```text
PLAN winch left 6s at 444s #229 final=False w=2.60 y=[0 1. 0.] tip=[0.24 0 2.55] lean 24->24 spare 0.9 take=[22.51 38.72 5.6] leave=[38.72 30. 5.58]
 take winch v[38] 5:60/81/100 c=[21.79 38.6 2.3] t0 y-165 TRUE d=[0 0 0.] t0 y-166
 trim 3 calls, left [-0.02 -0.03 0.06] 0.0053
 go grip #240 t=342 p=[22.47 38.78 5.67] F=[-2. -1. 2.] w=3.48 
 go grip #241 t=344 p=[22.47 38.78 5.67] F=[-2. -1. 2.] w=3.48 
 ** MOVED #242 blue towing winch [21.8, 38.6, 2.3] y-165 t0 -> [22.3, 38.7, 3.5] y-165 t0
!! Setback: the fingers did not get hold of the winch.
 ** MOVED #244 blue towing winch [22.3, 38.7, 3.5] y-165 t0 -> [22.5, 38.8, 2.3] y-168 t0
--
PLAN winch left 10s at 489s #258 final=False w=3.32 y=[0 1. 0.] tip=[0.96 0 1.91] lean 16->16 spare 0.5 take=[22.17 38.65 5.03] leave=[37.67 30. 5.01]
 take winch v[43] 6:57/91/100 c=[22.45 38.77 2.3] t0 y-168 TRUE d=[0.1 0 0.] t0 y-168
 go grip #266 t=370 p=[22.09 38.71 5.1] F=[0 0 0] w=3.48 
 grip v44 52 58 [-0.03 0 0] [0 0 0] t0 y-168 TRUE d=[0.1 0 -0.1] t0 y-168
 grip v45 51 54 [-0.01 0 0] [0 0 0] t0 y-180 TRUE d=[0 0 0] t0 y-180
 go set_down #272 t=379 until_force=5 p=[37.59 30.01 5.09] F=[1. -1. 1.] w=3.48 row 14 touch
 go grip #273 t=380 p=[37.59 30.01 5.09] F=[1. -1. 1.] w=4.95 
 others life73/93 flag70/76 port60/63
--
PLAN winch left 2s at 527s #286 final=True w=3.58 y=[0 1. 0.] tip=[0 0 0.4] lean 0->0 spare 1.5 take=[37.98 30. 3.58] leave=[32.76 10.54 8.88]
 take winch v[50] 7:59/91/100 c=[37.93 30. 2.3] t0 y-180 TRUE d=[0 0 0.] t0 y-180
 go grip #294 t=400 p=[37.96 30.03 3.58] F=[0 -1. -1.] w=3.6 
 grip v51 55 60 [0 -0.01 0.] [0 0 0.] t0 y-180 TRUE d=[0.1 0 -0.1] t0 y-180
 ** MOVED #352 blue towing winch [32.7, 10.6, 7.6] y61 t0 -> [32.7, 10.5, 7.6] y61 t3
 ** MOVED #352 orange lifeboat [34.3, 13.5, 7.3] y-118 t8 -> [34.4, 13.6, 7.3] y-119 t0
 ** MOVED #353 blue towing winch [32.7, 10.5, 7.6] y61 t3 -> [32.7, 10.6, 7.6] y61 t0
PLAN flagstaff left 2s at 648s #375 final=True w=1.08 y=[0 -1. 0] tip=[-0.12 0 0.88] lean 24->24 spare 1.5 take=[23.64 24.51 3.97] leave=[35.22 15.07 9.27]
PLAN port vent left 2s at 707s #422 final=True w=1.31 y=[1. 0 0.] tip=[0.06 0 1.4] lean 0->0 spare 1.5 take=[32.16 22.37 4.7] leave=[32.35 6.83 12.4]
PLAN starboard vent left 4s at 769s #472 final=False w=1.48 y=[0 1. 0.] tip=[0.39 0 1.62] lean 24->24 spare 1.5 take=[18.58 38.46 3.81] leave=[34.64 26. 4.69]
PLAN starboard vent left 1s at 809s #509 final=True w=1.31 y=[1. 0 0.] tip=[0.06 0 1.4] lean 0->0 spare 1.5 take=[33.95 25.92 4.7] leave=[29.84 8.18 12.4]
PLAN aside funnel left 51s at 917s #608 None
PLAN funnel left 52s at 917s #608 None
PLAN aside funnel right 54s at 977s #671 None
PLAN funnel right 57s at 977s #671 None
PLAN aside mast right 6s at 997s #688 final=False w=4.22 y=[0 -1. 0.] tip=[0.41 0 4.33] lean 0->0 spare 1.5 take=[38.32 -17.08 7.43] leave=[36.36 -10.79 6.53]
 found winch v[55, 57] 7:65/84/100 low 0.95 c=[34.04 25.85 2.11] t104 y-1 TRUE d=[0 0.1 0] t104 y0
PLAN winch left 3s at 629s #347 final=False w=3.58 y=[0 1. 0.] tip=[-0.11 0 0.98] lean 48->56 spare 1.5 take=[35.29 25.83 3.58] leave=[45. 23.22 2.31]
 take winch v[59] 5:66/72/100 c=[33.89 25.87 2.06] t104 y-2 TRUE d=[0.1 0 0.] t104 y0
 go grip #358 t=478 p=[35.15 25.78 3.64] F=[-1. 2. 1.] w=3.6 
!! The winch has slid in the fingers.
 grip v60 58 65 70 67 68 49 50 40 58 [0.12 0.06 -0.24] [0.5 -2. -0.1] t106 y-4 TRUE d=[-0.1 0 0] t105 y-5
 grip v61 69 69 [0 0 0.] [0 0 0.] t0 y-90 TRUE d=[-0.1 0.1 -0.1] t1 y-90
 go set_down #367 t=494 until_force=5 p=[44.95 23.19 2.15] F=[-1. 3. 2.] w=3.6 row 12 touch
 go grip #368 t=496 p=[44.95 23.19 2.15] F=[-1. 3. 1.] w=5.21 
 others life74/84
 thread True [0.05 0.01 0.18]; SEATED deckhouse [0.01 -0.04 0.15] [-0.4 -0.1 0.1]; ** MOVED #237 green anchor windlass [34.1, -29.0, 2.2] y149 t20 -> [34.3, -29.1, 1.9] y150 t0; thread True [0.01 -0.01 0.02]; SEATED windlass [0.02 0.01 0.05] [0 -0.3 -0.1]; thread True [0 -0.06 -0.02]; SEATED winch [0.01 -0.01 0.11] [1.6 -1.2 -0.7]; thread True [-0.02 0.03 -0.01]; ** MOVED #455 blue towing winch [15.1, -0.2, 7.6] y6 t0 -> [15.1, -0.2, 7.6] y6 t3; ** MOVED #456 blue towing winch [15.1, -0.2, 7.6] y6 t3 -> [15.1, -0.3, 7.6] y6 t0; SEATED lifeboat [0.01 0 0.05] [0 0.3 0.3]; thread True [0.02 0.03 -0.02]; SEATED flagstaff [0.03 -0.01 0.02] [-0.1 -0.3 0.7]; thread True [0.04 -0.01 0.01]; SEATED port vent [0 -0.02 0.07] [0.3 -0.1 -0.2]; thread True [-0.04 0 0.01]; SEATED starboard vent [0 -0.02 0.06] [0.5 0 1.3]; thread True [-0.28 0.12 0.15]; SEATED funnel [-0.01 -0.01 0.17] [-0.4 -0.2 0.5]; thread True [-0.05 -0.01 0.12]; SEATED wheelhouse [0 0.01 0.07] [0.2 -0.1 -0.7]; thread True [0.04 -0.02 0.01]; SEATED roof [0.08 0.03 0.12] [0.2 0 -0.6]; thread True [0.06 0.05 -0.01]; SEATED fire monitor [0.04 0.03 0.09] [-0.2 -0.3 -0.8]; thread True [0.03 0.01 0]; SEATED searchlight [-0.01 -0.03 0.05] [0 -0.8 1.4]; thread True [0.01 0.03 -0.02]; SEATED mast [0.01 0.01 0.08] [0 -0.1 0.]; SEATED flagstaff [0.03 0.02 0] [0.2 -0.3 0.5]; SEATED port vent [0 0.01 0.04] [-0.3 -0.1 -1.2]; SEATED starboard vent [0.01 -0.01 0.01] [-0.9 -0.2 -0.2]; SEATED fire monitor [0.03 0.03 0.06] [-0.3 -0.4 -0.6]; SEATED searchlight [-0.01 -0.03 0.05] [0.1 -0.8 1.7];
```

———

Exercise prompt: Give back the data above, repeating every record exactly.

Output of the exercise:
```text
PLAN winch left 6s at 444s #229 final=False w=2.60 y=[0 1. 0.] tip=[0.24 0 2.55] lean 24->24 spare 0.9 take=[22.51 38.72 5.6] leave=[38.72 30. 5.58]
 take winch v[38] 5:60/81/100 c=[21.79 38.6 2.3] t0 y-165 TRUE d=[0 0 0.] t0 y-166
 trim 3 calls, left [-0.02 -0.03 0.06] 0.0053
 go grip #240 t=342 p=[22.47 38.78 5.67] F=[-2. -1. 2.] w=3.48 
 go grip #241 t=344 p=[22.47 38.78 5.67] F=[-2. -1. 2.] w=3.48 
 ** MOVED #242 blue towing winch [21.8, 38.6, 2.3] y-165 t0 -> [22.3, 38.7, 3.5] y-165 t0
!! Setback: the fingers did not get hold of the winch.
 ** MOVED #244 blue towing winch [22.3, 38.7, 3.5] y-165 t0 -> [22.5, 38.8, 2.3] y-168 t0
--
PLAN winch left 10s at 489s #258 final=False w=3.32 y=[0 1. 0.] tip=[0.96 0 1.91] lean 16->16 spare 0.5 take=[22.17 38.65 5.03] leave=[37.67 30. 5.01]
 take winch v[43] 6:57/91/100 c=[22.45 38.77 2.3] t0 y-168 TRUE d=[0.1 0 0.] t0 y-168
 go grip #266 t=370 p=[22.09 38.71 5.1] F=[0 0 0] w=3.48 
 grip v44 52 58 [-0.03 0 0] [0 0 0] t0 y-168 TRUE d=[0.1 0 -0.1] t0 y-168
 grip v45 51 54 [-0.01 0 0] [0 0 0] t0 y-180 TRUE d=[0 0 0] t0 y-180
 go set_down #272 t=379 until_force=5 p=[37.59 30.01 5.09] F=[1. -1. 1.] w=3.48 row 14 touch
 go grip #273 t=380 p=[37.59 30.01 5.09] F=[1. -1. 1.] w=4.95 
 others life73/93 flag70/76 port60/63
--
PLAN winch left 2s at 527s #286 final=True w=3.58 y=[0 1. 0.] tip=[0 0 0.4] lean 0->0 spare 1.5 take=[37.98 30. 3.58] leave=[32.76 10.54 8.88]
 take winch v[50] 7:59/91/100 c=[37.93 30. 2.3] t0 y-180 TRUE d=[0 0 0.] t0 y-180
 go grip #294 t=400 p=[37.96 30.03 3.58] F=[0 -1. -1.] w=3.6 
 grip v51 55 60 [0 -0.01 0.] [0 0 0.] t0 y-180 TRUE d=[0.1 0 -0.1] t0 y-180
 ** MOVED #352 blue towing winch [32.7, 10.6, 7.6] y61 t0 -> [32.7, 10.5, 7.6] y61 t3
 ** MOVED #352 orange lifeboat [34.3, 13.5, 7.3] y-118 t8 -> [34.4, 13.6, 7.3] y-119 t0
 ** MOVED #353 blue towing winch [32.7, 10.5, 7.6] y61 t3 -> [32.7, 10.6, 7.6] y61 t0
PLAN flagstaff left 2s at 648s #375 final=True w=1.08 y=[0 -1. 0] tip=[-0.12 0 0.88] lean 24->24 spare 1.5 take=[23.64 24.51 3.97] leave=[35.22 15.07 9.27]
PLAN port vent left 2s at 707s #422 final=True w=1.31 y=[1. 0 0.] tip=[0.06 0 1.4] lean 0->0 spare 1.5 take=[32.16 22.37 4.7] leave=[32.35 6.83 12.4]
PLAN starboard vent left 4s at 769s #472 final=False w=1.48 y=[0 1. 0.] tip=[0.39 0 1.62] lean 24->24 spare 1.5 take=[18.58 38.46 3.81] leave=[34.64 26. 4.69]
PLAN starboard vent left 1s at 809s #509 final=True w=1.31 y=[1. 0 0.] tip=[0.06 0 1.4] lean 0->0 spare 1.5 take=[33.95 25.92 4.7] leave=[29.84 8.18 12.4]
PLAN aside funnel left 51s at 917s #608 None
PLAN funnel left 52s at 917s #608 None
PLAN aside funnel right 54s at 977s #671 None
PLAN funnel right 57s at 977s #671 None
PLAN aside mast right 6s at 997s #688 final=False w=4.22 y=[0 -1. 0.] tip=[0.41 0 4.33] lean 0->0 spare 1.5 take=[38.32 -17.08 7.43] leave=[36.36 -10.79 6.53]
 found winch v[55, 57] 7:65/84/100 low 0.95 c=[34.04 25.85 2.11] t104 y-1 TRUE d=[0 0.1 0] t104 y0
PLAN winch left 3s at 629s #347 final=False w=3.58 y=[0 1. 0.] tip=[-0.11 0 0.98] lean 48->56 spare 1.5 take=[35.29 25.83 3.58] leave=[45. 23.22 2.31]
 take winch v[59] 5:66/72/100 c=[33.89 25.87 2.06] t104 y-2 TRUE d=[0.1 0 0.] t104 y0
 go grip #358 t=478 p=[35.15 25.78 3.64] F=[-1. 2. 1.] w=3.6 
!! The winch has slid in the fingers.
 grip v60 58 65 70 67 68 49 50 40 58 [0.12 0.06 -0.24] [0.5 -2. -0.1] t106 y-4 TRUE d=[-0.1 0 0] t105 y-5
 grip v61 69 69 [0 0 0.] [0 0 0.] t0 y-90 TRUE d=[-0.1 0.1 -0.1] t1 y-90
 go set_down #367 t=494 until_force=5 p=[44.95 23.19 2.15] F=[-1. 3. 2.] w=3.6 row 12 touch
 go grip #368 t=496 p=[44.95 23.19 2.15] F=[-1. 3. 1.] w=5.21 
 others life74/84
 thread True [0.05 0.01 0.18]; SEATED deckhouse [0.01 -0.04 0.15] [-0.4 -0.1 0.1]; ** MOVED #237 green anchor windlass [34.1, -29.0, 2.2] y149 t20 -> [34.3, -29.1, 1.9] y150 t0; thread True [0.01 -0.01 0.02]; SEATED windlass [0.02 0.01 0.05] [0 -0.3 -0.1]; thread True [0 -0.06 -0.02]; SEATED winch [0.01 -0.01 0.11] [1.6 -1.2 -0.7]; thread True [-0.02 0.03 -0.01]; ** MOVED #455 blue towing winch [15.1, -0.2, 7.6] y6 t0 -> [15.1, -0.2, 7.6] y6 t3; ** MOVED #456 blue towing winch [15.1, -0.2, 7.6] y6 t3 -> [15.1, -0.3, 7.6] y6 t0; SEATED lifeboat [0.01 0 0.05] [0 0.3 0.3]; thread True [0.02 0.03 -0.02]; SEATED flagstaff [0.03 -0.01 0.02] [-0.1 -0.3 0.7]; thread True [0.04 -0.01 0.01]; SEATED port vent [0 -0.02 0.07] [0.3 -0.1 -0.2]; thread True [-0.04 0 0.01]; SEATED starboard vent [0 -0.02 0.06] [0.5 0 1.3]; thread True [-0.28 0.12 0.15]; SEATED funnel [-0.01 -0.01 0.17] [-0.4 -0.2 0.5]; thread True [-0.05 -0.01 0.12]; SEATED wheelhouse [0 0.01 0.07] [0.2 -0.1 -0.7]; thread True [0.04 -0.02 0.01]; SEATED roof [0.08 0.03 0.12] [0.2 0 -0.6]; thread True [0.06 0.05 -0.01]; SEATED fire monitor [0.04 0.03 0.09] [-0.2 -0.3 -0.8]; thread True [0.03 0.01 0]; SEATED searchlight [-0.01 -0.03 0.05] [0 -0.8 1.4]; thread True [0.01 0.03 -0.02]; SEATED mast [0.01 0.01 0.08] [0 -0.1 0.]; SEATED flagstaff [0.03 0.02 0] [0.2 -0.3 0.5]; SEATED port vent [0 0.01 0.04] [-0.3 -0.1 -1.2]; SEATED starboard vent [0.01 -0.01 0.01] [-0.9 -0.2 -0.2]; SEATED fire monitor [0.03 0.03 0.06] [-0.3 -0.4 -0.6]; SEATED searchlight [-0.01 -0.03 0.05] [0.1 -0.8 1.7];
```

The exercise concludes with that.